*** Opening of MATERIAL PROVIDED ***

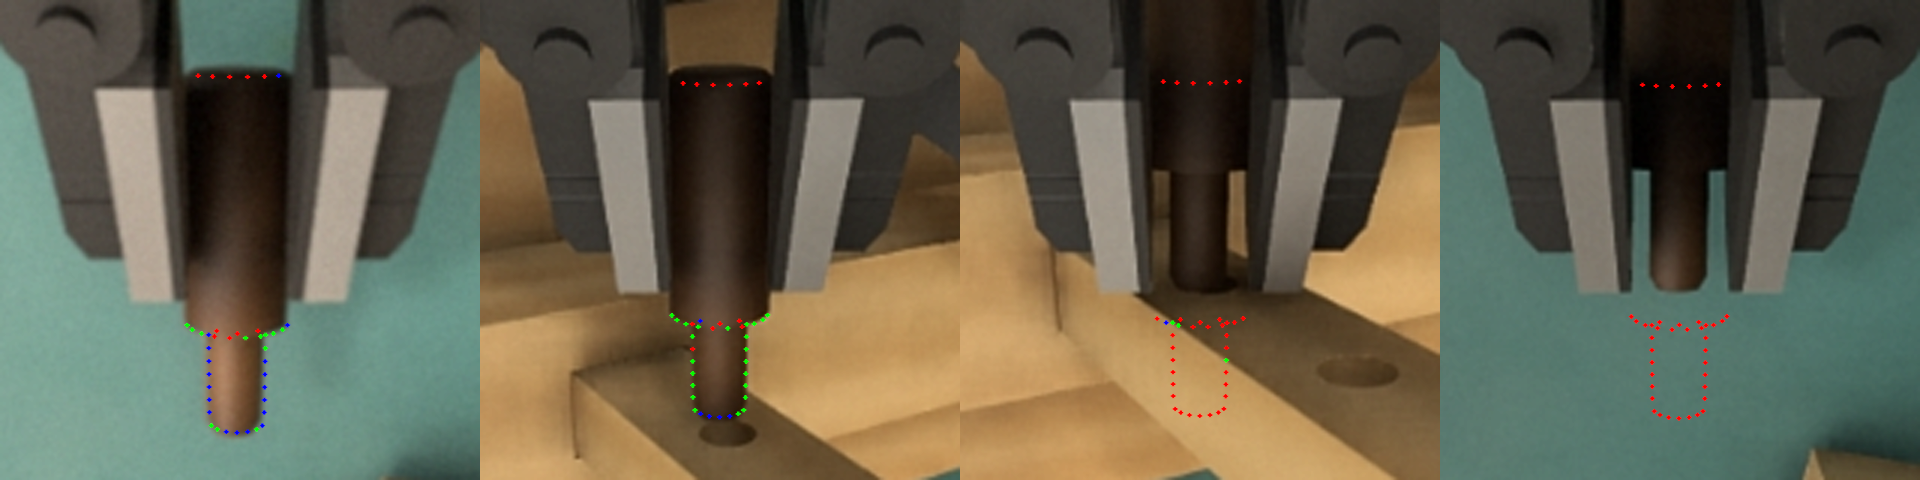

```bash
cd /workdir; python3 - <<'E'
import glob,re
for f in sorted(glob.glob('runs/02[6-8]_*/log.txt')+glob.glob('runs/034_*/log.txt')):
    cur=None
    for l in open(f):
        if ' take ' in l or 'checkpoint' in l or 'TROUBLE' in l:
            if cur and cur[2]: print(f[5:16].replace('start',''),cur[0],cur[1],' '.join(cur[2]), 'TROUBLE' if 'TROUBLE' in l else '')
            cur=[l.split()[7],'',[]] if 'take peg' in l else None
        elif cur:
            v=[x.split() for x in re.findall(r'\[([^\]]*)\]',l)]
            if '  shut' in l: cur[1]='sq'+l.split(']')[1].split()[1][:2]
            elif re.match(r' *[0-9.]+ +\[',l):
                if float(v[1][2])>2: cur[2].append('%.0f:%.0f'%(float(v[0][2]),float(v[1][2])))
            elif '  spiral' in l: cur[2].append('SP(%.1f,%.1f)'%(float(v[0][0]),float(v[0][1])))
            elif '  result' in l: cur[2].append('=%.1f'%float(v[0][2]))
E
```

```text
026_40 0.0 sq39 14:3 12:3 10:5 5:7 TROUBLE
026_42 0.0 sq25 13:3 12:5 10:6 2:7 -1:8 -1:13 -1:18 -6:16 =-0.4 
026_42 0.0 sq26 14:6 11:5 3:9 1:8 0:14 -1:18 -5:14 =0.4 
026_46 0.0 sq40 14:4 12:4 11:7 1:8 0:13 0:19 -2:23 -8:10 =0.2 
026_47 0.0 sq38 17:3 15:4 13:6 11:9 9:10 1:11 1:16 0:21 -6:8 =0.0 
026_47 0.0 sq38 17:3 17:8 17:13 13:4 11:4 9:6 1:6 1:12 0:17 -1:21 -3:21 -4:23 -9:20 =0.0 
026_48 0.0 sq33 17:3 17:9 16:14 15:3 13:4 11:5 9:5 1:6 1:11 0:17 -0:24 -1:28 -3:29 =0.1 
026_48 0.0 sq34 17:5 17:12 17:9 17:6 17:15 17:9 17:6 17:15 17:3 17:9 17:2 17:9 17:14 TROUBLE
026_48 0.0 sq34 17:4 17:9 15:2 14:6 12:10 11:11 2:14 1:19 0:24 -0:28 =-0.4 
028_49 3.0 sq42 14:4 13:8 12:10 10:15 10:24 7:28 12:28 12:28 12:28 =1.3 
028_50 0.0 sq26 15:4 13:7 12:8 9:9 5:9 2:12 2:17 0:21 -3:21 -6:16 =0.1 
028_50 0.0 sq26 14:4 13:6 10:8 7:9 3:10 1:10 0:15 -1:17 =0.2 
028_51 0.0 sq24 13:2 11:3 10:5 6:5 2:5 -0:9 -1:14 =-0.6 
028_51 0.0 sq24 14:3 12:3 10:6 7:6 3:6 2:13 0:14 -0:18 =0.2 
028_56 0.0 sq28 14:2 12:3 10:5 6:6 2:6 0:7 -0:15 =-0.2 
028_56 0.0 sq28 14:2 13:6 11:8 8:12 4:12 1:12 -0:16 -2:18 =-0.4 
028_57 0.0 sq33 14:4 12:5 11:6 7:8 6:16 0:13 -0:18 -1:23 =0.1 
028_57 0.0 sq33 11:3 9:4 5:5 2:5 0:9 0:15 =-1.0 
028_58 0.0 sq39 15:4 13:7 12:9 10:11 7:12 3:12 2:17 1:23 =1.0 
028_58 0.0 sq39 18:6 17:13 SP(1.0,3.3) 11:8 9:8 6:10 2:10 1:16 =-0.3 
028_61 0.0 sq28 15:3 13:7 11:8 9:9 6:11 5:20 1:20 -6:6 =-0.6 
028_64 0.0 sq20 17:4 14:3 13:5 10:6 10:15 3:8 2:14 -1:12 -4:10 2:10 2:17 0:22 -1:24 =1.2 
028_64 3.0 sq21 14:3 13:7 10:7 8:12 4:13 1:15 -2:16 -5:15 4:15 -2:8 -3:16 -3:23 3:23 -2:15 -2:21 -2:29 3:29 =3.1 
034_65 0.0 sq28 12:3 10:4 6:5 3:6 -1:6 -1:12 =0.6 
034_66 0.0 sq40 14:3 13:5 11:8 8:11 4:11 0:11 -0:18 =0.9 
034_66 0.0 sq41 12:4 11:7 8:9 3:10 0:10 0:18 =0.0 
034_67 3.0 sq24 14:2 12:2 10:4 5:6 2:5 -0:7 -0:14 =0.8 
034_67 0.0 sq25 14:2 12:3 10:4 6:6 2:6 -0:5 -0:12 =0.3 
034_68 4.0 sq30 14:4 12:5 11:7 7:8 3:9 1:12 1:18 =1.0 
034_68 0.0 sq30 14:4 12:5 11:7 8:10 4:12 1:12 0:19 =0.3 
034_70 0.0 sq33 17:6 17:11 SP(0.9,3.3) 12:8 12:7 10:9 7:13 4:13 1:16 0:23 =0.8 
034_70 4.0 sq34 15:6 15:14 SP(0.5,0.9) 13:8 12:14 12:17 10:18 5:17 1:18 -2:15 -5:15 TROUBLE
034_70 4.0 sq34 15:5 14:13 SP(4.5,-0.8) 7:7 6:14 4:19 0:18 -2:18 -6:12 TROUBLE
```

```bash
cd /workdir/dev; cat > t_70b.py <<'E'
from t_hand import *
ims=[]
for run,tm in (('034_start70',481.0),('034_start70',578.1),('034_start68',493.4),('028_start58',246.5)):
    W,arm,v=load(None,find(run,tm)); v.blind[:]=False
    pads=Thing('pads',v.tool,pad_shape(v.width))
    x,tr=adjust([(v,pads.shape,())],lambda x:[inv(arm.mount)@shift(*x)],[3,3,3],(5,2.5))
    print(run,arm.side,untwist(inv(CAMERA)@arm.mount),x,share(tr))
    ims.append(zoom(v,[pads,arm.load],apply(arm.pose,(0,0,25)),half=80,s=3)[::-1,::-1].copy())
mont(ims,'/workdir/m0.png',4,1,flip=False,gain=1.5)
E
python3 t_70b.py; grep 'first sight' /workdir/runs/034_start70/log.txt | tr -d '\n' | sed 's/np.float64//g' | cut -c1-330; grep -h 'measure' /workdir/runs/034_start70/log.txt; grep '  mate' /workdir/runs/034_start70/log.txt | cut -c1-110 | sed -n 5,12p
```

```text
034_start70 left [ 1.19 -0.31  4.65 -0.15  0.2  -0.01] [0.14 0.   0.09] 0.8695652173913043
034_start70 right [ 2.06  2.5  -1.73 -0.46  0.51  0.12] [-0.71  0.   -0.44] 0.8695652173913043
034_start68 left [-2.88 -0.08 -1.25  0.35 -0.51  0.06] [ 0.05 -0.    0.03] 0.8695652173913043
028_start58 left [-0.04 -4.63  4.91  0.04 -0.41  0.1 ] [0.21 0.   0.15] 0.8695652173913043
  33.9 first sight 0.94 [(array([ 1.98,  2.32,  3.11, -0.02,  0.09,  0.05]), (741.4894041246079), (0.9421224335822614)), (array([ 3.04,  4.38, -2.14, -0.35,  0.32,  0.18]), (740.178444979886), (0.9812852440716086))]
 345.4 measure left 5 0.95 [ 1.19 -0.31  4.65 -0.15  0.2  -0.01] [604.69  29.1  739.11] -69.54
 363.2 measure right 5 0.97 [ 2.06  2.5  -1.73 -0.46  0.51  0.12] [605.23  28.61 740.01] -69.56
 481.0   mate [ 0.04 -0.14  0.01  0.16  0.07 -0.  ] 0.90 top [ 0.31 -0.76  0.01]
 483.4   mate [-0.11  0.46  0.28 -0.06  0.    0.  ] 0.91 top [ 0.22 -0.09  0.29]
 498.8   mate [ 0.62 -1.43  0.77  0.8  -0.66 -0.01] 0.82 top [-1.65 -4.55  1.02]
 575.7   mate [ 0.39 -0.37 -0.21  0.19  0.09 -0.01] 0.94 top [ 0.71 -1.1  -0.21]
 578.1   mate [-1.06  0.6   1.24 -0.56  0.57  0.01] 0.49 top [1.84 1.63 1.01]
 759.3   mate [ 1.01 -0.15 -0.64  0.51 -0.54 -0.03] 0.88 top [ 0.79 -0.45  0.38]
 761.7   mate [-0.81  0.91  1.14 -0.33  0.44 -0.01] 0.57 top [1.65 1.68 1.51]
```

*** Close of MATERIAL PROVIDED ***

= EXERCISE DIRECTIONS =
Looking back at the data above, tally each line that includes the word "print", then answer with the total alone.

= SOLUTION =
2